University of Alabama at Birmingham, Birmingham, AL, USA.
Nephrol Dial Transplant. 2012 Mar;27(3):1042-9. doi: 10.1093/ndt/gfr420. Epub 2011 Jul 29.
The purpose of this study was to identify determinants of renal disease progression in adults with Fabry disease during treatment with agalsidase beta.
Renal function was evaluated in 151 men and 62 women from the Fabry Registry who received agalsidase beta at an average dose of 1 mg/kg/2 weeks for at least 2 years. Patients were categorized into quartiles based on slopes of estimated glomerular filtration rate (eGFR) during treatment. Multivariate logistic regression analyses were used to identify factors associated with renal disease progression.

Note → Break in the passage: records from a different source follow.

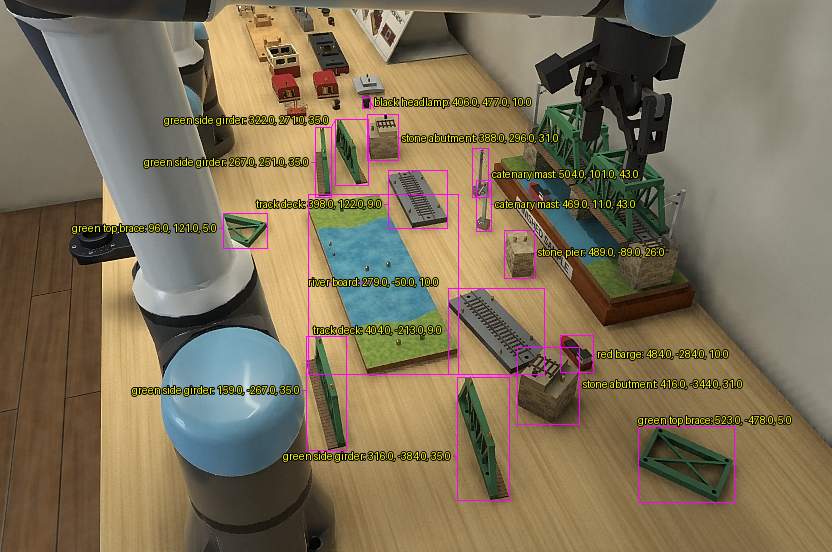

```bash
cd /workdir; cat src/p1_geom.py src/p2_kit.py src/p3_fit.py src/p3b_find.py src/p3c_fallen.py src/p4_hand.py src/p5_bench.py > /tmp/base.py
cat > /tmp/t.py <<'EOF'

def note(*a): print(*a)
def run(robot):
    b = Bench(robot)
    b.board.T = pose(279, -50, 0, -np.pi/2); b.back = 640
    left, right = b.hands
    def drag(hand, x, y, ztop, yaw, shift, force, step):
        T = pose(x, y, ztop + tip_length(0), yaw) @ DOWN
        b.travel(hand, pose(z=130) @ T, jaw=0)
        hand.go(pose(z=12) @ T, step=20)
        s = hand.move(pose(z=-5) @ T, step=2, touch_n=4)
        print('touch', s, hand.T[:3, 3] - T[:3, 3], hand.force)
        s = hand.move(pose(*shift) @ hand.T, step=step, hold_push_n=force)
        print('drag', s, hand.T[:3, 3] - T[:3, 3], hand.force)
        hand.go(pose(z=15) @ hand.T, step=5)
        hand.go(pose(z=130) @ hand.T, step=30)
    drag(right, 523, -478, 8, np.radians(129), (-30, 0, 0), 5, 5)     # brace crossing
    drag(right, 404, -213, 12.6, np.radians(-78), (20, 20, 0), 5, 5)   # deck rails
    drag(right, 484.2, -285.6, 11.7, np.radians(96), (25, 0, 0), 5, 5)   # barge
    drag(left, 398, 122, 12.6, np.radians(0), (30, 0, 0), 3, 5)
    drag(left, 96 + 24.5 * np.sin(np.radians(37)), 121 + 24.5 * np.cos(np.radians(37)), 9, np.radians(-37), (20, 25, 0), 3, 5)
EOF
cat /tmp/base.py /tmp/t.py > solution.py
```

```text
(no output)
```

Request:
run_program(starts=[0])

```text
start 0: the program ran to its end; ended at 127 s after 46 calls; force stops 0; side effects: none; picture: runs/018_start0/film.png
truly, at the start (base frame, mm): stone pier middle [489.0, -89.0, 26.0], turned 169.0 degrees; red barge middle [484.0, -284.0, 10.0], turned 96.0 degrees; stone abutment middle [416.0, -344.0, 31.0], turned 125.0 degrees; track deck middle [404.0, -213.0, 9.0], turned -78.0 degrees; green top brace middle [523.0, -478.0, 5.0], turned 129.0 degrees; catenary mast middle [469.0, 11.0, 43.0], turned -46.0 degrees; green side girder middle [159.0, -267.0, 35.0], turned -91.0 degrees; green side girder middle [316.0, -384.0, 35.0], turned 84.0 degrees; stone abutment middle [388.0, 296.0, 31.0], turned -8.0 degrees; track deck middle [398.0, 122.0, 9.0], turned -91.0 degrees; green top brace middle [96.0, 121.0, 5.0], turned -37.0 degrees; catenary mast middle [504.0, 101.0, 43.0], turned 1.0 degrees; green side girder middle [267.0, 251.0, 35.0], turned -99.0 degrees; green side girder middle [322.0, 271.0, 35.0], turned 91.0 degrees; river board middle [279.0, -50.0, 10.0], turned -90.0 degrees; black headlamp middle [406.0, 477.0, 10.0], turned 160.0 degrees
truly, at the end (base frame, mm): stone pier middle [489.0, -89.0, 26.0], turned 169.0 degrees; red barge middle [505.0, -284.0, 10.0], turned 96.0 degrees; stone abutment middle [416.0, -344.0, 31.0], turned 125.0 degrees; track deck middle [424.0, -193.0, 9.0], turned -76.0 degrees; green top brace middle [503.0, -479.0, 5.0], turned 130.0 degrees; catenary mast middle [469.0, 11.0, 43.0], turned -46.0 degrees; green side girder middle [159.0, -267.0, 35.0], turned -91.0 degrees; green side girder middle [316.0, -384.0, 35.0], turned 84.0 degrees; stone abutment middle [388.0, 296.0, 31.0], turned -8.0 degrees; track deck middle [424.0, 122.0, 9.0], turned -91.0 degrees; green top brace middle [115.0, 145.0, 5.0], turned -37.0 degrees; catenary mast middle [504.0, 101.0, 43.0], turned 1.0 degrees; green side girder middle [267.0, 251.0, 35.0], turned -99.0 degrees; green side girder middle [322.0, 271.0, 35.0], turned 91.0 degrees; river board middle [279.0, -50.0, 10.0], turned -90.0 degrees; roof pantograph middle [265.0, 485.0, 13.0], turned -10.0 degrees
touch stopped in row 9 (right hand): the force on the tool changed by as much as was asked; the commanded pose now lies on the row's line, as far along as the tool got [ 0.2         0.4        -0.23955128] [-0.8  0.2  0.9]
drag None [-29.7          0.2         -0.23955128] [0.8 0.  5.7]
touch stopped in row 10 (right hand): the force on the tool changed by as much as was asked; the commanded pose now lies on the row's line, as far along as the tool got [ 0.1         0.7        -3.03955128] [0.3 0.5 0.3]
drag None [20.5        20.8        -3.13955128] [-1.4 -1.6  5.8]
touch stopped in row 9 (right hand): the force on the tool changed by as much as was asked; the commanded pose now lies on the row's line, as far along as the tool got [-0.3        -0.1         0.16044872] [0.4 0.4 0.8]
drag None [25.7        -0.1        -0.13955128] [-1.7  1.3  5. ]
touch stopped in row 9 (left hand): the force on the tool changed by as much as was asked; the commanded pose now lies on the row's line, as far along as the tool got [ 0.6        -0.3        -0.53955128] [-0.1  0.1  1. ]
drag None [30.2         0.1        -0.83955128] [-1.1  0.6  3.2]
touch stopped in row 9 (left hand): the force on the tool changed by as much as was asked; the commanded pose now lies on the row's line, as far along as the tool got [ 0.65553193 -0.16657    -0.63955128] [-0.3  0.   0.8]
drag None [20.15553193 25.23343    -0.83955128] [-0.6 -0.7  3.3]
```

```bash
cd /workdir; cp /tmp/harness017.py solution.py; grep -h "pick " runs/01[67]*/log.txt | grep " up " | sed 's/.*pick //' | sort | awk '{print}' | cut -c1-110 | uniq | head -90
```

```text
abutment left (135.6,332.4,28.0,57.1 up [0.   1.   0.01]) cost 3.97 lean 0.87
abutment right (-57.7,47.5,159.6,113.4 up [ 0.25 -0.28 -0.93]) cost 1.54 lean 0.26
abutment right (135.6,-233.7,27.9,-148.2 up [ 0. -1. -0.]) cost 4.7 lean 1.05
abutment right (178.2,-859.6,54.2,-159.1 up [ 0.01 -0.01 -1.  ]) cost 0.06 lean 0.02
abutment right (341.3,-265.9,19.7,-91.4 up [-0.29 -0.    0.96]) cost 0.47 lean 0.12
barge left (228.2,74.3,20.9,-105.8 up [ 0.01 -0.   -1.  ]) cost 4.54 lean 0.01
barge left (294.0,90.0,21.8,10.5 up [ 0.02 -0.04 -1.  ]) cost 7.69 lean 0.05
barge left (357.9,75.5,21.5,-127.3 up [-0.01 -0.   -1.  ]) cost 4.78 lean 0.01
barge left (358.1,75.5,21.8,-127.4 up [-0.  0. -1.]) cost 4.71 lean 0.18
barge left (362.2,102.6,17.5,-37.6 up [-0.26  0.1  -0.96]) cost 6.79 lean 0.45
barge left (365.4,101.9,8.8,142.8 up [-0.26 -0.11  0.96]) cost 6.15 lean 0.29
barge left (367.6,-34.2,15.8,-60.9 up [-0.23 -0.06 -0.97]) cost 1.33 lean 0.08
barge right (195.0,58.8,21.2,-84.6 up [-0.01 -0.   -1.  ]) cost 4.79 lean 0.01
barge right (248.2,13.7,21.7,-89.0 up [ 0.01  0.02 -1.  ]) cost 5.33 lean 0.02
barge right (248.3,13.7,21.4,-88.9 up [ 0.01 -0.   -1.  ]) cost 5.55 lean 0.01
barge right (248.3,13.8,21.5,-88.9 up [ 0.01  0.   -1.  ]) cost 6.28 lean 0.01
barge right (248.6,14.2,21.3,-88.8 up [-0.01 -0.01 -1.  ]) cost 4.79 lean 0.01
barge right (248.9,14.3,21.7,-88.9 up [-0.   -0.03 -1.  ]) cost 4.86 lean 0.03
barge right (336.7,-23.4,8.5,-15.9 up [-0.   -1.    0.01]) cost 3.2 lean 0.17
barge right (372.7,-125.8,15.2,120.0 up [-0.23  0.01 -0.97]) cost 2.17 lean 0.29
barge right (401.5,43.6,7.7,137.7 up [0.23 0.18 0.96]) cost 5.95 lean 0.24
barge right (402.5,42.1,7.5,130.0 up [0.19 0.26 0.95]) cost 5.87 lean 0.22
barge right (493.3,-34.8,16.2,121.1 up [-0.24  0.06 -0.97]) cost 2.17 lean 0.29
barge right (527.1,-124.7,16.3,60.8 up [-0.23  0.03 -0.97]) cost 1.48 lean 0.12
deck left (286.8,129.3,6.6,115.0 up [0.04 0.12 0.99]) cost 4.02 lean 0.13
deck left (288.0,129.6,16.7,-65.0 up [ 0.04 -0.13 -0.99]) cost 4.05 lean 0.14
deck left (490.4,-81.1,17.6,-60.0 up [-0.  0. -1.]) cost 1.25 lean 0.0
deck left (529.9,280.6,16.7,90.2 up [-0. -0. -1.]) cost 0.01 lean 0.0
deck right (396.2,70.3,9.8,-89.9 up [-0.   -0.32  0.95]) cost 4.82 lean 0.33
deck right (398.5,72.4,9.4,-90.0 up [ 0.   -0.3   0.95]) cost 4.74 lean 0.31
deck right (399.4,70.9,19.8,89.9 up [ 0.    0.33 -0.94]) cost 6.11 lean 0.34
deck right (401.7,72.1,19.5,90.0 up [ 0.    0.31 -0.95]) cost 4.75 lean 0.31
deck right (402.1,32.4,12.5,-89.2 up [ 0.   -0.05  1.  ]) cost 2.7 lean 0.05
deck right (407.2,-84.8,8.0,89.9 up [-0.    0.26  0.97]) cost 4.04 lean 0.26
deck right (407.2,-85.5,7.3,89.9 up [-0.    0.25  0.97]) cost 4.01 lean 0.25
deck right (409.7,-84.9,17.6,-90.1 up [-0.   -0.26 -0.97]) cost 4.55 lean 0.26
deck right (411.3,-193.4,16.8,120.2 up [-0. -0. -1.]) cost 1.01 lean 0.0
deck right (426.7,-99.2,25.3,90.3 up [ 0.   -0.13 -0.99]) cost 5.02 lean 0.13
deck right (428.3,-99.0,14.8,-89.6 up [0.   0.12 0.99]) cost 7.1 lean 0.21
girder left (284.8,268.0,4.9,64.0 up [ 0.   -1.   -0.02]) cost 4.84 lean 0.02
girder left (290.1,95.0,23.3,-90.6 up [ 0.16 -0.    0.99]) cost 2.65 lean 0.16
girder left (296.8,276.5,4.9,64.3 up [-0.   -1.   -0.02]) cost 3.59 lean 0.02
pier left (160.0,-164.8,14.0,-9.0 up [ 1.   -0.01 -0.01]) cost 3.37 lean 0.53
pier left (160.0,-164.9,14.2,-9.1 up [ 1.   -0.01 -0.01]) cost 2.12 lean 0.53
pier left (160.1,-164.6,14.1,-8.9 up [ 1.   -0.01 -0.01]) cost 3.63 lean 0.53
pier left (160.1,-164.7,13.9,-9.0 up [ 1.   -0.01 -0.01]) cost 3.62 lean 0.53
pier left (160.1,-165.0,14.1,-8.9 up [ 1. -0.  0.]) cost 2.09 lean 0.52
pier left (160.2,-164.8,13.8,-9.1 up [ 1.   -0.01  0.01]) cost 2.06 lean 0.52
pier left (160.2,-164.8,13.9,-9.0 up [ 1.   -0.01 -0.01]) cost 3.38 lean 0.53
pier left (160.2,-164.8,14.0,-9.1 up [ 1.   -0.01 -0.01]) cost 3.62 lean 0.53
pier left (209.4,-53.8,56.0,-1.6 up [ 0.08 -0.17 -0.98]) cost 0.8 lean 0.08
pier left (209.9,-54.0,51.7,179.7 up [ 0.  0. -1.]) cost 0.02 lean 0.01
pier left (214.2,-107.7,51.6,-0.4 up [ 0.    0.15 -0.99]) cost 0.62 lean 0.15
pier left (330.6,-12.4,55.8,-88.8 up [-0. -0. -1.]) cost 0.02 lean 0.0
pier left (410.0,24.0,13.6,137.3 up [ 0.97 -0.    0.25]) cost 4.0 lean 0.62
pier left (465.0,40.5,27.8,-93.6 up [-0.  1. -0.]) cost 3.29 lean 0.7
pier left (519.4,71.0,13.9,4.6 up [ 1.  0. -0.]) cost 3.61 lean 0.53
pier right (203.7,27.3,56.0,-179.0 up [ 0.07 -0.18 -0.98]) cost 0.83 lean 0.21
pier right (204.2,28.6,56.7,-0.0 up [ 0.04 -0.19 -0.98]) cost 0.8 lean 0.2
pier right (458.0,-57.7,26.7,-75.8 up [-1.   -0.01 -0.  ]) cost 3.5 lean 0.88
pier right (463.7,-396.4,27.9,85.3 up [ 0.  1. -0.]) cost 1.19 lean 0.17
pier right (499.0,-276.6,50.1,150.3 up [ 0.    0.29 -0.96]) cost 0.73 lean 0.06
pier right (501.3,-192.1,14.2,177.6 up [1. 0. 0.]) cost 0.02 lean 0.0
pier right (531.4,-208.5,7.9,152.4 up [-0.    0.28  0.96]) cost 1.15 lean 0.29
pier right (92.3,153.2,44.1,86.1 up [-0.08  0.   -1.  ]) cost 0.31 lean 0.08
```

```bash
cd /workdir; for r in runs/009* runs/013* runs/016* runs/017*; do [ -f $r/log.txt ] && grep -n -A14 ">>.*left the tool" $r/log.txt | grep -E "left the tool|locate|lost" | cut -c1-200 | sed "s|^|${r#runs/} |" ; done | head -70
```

Men within the first quartile had a mean eGFR slope of -0.1 mL/min/1.73m(2)/year, whereas men with the most rapid renal disease progression (Quartile 4) had a mean eGFR slope of -6.7 mL/min/1.73m(2)/year. The risk factor most strongly associated with renal disease progression was averaged urinary protein:creatinine ratio (UP/Cr) ≥1 g/g (odds ratio 112, 95% confidence interval (95% CI) 4-3109, P = 0.0054). Longer time from symptom onset to treatment was also associated with renal disease progression (odds ratio 19, 95% CI 2-184, P = 0.0098). Women in Quartile 4 had the highest averaged UP/Cr (mean 1.8 g/g) and the most rapid renal disease progression: (mean slope -4.4 mL/min/1.73m(2)/year).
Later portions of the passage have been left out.